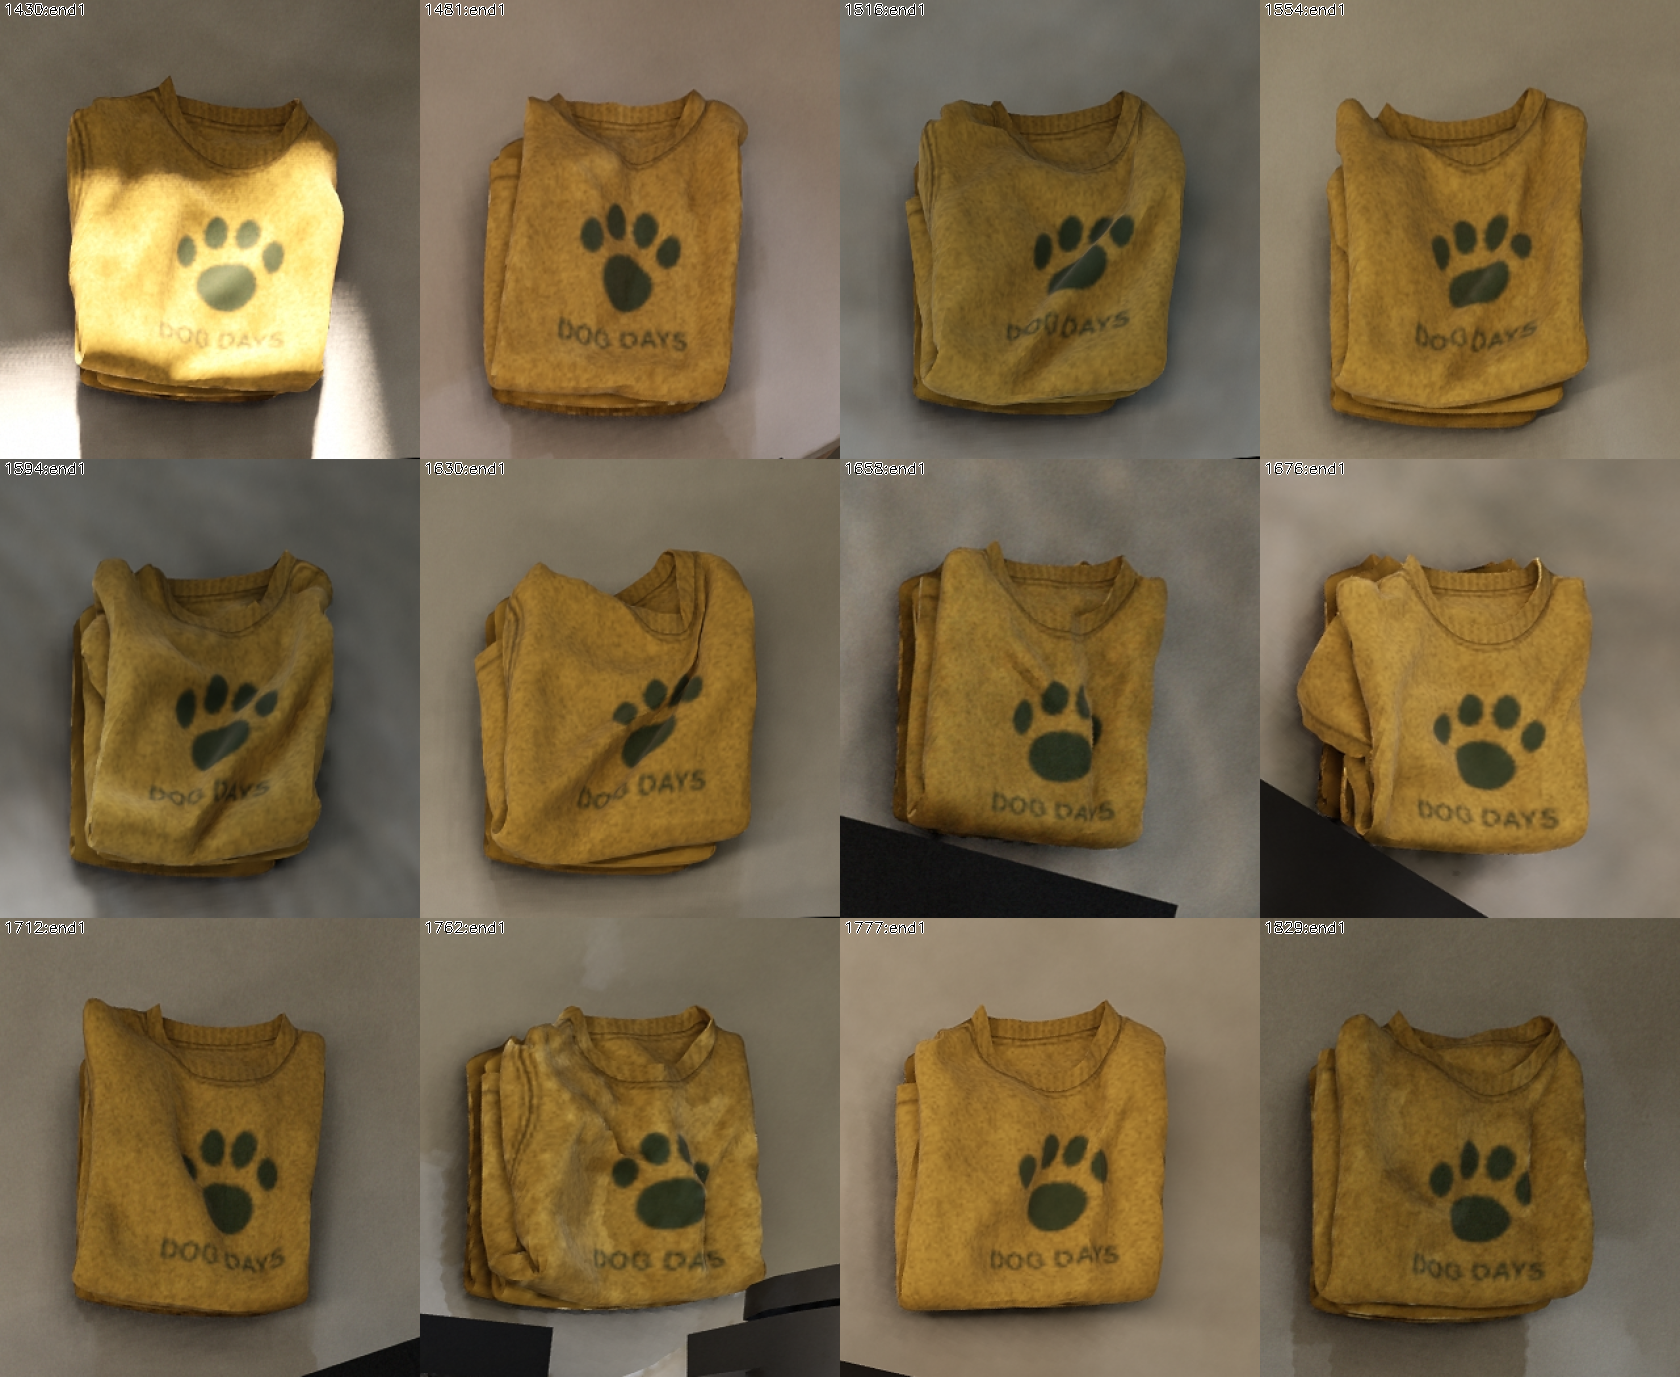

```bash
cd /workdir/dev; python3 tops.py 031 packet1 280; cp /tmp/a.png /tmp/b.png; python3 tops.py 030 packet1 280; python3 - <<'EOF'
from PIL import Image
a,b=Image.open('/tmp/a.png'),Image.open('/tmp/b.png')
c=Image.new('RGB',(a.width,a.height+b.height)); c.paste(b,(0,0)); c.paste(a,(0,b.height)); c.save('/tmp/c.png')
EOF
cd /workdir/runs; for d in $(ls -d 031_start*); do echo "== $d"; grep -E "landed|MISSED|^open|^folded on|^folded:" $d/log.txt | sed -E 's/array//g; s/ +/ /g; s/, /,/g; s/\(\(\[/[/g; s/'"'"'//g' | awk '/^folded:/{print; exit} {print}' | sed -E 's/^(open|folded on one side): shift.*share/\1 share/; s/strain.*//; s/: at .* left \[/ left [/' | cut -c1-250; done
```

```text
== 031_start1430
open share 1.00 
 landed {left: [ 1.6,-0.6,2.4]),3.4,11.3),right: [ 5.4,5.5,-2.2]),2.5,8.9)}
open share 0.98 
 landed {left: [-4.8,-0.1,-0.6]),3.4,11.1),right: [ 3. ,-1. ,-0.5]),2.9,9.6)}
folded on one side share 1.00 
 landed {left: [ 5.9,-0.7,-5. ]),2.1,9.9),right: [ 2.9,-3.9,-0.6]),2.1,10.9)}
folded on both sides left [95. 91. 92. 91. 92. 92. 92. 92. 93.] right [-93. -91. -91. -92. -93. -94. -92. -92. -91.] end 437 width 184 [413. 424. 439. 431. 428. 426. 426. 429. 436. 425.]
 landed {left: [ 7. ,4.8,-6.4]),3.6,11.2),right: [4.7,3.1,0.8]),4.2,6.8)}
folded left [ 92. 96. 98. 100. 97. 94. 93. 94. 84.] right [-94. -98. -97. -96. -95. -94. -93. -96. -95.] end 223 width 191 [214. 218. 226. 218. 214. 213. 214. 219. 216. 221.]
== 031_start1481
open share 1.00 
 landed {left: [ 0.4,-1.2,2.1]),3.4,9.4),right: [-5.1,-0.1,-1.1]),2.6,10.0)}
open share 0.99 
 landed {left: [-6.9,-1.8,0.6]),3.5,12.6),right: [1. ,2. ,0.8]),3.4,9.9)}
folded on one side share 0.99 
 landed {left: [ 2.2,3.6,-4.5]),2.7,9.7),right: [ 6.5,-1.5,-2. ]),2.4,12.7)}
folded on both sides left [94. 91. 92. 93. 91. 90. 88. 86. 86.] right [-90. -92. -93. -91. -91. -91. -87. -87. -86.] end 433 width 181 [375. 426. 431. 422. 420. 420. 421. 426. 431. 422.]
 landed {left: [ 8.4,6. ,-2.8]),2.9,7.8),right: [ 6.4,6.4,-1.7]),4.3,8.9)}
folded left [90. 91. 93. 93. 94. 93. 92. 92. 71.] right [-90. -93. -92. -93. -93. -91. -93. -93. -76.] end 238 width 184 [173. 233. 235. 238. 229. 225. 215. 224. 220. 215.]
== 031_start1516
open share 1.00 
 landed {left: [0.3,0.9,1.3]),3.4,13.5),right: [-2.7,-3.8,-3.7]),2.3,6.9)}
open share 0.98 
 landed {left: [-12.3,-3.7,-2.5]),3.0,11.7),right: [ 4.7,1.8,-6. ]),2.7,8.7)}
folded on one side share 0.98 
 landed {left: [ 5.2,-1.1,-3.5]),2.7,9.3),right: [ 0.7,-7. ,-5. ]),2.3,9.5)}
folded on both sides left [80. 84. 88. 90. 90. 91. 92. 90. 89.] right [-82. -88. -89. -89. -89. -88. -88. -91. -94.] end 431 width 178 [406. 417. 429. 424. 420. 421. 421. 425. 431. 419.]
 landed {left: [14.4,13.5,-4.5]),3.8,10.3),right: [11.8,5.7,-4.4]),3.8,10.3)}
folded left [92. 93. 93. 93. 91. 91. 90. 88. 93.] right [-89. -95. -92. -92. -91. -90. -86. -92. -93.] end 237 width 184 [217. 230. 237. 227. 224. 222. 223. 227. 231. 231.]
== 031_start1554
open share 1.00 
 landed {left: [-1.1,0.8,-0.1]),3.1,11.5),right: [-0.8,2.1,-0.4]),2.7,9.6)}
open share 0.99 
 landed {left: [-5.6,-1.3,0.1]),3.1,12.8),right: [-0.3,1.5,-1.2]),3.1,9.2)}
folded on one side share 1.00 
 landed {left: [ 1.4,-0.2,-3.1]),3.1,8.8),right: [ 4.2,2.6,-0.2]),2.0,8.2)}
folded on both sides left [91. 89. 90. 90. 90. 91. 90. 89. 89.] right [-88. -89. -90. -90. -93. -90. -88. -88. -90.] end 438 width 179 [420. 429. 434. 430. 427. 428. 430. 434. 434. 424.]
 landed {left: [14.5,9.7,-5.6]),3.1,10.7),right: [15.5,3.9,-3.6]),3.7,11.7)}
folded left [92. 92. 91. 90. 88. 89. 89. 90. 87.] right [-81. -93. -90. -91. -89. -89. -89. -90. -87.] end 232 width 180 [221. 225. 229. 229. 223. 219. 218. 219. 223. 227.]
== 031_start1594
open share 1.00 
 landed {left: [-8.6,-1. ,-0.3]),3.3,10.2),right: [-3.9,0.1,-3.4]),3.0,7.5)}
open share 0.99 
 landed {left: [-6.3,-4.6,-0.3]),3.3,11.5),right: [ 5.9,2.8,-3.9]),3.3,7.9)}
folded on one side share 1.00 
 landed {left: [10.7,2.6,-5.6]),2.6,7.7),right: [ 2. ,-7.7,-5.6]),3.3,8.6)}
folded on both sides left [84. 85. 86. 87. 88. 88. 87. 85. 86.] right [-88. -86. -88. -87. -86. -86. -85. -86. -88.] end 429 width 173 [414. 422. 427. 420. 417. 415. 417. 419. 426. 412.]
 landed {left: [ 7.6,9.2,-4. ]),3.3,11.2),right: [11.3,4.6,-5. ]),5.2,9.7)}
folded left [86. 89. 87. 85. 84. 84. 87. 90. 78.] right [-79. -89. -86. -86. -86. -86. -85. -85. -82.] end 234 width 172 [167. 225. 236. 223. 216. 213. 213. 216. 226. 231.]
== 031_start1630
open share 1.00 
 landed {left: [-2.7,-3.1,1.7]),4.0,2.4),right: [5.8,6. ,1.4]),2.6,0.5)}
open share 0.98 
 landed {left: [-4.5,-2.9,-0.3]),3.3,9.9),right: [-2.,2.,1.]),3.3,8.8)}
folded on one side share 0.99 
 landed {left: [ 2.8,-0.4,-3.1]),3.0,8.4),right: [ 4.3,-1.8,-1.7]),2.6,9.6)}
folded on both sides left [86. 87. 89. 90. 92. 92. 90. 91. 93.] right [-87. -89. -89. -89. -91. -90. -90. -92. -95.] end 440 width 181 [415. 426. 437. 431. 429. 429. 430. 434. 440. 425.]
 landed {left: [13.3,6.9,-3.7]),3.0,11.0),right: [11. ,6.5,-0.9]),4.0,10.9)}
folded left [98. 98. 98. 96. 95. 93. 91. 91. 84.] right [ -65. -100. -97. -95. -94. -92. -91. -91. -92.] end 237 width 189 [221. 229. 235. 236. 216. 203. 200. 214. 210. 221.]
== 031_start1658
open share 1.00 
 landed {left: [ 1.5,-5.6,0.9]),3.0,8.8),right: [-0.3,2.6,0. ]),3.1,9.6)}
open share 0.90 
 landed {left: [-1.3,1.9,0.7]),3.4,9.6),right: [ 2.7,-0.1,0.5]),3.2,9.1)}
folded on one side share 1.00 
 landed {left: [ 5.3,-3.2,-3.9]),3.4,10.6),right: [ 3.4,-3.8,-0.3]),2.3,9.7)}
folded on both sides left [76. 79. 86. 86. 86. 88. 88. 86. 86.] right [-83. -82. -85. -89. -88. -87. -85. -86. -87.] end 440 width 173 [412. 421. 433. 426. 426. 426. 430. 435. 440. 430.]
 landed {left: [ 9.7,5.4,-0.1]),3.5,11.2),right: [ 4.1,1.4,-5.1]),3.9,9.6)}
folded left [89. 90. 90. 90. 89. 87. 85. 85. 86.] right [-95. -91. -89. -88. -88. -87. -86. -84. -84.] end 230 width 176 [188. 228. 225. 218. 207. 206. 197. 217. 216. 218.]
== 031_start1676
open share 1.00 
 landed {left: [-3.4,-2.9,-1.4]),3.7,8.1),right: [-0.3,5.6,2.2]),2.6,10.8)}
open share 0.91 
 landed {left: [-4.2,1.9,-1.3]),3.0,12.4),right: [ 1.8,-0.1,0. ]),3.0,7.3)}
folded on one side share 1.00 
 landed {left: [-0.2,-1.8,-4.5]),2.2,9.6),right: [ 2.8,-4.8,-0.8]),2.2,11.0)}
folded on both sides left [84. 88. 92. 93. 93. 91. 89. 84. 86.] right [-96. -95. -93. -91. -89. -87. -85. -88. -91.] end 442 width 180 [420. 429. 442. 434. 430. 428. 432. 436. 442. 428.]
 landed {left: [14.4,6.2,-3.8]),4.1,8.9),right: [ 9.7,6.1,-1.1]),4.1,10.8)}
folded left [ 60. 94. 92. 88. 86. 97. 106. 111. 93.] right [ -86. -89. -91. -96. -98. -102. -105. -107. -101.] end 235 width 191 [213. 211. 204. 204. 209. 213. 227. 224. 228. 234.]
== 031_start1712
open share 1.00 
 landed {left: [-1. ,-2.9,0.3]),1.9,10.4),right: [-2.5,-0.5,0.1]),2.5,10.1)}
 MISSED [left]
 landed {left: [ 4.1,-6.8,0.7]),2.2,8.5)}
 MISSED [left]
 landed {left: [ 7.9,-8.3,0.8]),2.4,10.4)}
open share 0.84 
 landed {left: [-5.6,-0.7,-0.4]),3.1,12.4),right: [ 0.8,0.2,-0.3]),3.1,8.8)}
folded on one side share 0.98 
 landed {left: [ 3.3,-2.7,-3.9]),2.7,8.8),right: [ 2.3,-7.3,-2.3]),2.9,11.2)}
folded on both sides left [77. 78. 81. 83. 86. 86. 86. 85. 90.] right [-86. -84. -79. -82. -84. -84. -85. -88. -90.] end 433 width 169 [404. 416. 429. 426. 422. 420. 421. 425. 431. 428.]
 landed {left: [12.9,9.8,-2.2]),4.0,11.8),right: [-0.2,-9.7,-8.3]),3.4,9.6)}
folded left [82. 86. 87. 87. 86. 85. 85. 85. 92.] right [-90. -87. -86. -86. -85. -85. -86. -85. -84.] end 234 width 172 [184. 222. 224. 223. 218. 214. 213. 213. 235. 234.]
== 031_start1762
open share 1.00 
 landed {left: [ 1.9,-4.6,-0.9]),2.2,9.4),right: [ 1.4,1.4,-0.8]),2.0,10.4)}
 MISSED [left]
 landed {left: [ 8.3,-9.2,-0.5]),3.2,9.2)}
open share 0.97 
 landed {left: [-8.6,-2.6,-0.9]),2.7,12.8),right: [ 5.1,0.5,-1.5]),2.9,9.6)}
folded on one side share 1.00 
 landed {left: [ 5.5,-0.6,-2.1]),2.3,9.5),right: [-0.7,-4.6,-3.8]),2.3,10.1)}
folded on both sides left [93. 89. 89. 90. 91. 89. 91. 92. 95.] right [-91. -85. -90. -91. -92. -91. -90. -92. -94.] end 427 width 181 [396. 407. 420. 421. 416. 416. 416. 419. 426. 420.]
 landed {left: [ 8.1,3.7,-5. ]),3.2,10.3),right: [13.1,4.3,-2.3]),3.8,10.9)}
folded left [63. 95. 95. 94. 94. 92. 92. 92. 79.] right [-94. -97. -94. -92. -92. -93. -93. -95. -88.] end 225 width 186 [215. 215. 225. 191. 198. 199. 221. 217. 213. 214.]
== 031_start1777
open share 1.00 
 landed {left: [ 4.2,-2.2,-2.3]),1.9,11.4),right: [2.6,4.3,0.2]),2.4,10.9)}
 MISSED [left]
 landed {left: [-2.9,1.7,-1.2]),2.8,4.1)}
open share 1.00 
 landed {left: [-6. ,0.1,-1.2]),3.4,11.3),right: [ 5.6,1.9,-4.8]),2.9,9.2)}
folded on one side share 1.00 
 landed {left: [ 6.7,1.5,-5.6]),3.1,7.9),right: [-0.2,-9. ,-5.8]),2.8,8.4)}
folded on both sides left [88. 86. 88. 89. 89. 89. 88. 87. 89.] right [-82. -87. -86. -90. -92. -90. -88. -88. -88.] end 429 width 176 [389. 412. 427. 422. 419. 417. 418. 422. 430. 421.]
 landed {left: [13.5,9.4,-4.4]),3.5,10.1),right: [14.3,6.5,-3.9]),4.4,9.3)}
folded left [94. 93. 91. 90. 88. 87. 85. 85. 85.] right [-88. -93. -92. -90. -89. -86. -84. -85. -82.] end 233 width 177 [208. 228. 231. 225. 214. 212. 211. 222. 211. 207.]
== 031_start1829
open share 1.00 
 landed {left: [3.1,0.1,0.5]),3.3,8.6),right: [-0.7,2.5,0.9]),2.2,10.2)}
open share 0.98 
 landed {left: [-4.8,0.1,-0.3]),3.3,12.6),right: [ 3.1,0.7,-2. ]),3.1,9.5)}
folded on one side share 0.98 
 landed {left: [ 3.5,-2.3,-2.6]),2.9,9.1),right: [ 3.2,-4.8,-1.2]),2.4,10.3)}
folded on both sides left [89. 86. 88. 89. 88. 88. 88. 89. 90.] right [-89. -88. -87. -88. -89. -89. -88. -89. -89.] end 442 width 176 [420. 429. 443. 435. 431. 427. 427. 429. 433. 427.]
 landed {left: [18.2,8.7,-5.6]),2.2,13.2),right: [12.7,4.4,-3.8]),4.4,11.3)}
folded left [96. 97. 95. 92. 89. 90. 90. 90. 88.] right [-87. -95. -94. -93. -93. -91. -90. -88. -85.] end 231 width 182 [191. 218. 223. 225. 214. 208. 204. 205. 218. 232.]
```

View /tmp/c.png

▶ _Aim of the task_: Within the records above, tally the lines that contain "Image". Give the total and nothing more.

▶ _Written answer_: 3